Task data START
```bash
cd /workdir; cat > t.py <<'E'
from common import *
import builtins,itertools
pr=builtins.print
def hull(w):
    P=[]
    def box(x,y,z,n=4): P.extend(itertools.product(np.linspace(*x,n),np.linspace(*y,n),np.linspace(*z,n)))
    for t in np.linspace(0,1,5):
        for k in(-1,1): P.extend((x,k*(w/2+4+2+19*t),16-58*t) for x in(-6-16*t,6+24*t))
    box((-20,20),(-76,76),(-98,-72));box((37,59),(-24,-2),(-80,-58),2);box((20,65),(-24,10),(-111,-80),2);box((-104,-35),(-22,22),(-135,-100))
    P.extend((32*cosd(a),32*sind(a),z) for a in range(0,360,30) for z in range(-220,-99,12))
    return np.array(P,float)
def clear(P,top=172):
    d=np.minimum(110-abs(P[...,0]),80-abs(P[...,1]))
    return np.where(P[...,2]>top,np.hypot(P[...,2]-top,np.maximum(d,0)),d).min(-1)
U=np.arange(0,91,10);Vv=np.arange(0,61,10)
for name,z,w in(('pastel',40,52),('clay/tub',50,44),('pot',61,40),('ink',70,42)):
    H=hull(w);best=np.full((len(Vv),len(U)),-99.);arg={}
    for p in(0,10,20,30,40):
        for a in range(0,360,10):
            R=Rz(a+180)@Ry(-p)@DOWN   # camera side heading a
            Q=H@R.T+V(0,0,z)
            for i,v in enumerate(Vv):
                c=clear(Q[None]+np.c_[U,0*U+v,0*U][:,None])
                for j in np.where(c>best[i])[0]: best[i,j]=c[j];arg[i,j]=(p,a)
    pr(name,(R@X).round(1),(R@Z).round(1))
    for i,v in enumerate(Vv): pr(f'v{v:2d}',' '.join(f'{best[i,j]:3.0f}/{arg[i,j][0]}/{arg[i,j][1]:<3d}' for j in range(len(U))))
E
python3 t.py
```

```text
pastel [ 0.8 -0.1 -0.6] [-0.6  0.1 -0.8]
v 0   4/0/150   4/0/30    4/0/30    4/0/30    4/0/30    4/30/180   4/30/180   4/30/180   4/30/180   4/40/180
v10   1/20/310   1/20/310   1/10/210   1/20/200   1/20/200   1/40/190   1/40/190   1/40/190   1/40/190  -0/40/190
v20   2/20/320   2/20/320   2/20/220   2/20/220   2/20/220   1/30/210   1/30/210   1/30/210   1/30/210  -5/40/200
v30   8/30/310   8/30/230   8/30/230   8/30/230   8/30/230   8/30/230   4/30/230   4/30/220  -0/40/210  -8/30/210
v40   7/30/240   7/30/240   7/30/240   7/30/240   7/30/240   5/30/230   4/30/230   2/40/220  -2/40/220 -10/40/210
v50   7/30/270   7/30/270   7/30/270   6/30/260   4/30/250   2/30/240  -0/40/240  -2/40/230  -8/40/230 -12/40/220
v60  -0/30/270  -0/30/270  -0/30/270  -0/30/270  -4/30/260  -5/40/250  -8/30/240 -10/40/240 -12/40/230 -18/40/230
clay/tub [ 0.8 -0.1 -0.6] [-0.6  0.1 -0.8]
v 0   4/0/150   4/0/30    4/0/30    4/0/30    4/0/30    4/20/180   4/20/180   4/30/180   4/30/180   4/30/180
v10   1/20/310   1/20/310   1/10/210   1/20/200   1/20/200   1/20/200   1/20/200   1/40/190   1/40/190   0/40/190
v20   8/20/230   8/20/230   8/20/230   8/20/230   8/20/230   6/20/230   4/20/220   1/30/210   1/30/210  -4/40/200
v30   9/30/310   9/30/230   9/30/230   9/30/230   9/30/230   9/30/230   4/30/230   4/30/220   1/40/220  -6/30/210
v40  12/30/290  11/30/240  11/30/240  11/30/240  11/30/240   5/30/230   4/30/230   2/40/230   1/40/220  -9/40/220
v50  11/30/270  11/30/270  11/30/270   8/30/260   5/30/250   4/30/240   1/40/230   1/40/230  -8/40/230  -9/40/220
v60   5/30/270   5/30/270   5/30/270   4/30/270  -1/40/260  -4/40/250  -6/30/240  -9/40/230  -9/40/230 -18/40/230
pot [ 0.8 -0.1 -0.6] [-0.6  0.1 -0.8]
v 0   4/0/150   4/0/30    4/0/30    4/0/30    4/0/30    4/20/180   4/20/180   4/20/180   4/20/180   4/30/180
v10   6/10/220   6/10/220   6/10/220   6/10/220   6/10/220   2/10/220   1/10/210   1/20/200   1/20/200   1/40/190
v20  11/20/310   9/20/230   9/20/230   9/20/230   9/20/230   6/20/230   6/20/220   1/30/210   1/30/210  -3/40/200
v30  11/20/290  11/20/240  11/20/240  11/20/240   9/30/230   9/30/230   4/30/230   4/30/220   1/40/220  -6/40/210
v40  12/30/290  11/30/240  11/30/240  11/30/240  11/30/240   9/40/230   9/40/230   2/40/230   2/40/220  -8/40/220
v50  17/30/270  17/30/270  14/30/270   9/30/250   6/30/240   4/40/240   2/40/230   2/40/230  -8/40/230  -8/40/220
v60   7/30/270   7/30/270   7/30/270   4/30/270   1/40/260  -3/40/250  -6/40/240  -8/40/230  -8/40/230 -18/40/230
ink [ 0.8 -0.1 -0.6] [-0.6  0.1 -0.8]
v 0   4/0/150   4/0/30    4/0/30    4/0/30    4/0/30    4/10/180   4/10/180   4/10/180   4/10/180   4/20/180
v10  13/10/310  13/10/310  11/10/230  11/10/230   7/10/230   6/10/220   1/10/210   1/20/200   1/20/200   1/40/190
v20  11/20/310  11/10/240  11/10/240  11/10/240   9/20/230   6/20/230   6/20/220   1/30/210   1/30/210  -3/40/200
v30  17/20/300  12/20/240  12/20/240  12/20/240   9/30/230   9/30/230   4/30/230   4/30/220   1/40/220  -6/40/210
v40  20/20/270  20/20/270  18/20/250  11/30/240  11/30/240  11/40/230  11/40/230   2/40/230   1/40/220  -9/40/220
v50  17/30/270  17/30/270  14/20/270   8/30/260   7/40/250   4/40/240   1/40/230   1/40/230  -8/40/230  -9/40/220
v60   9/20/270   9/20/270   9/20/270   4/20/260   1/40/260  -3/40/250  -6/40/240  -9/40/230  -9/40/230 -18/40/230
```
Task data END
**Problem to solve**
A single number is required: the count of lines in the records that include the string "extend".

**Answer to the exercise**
3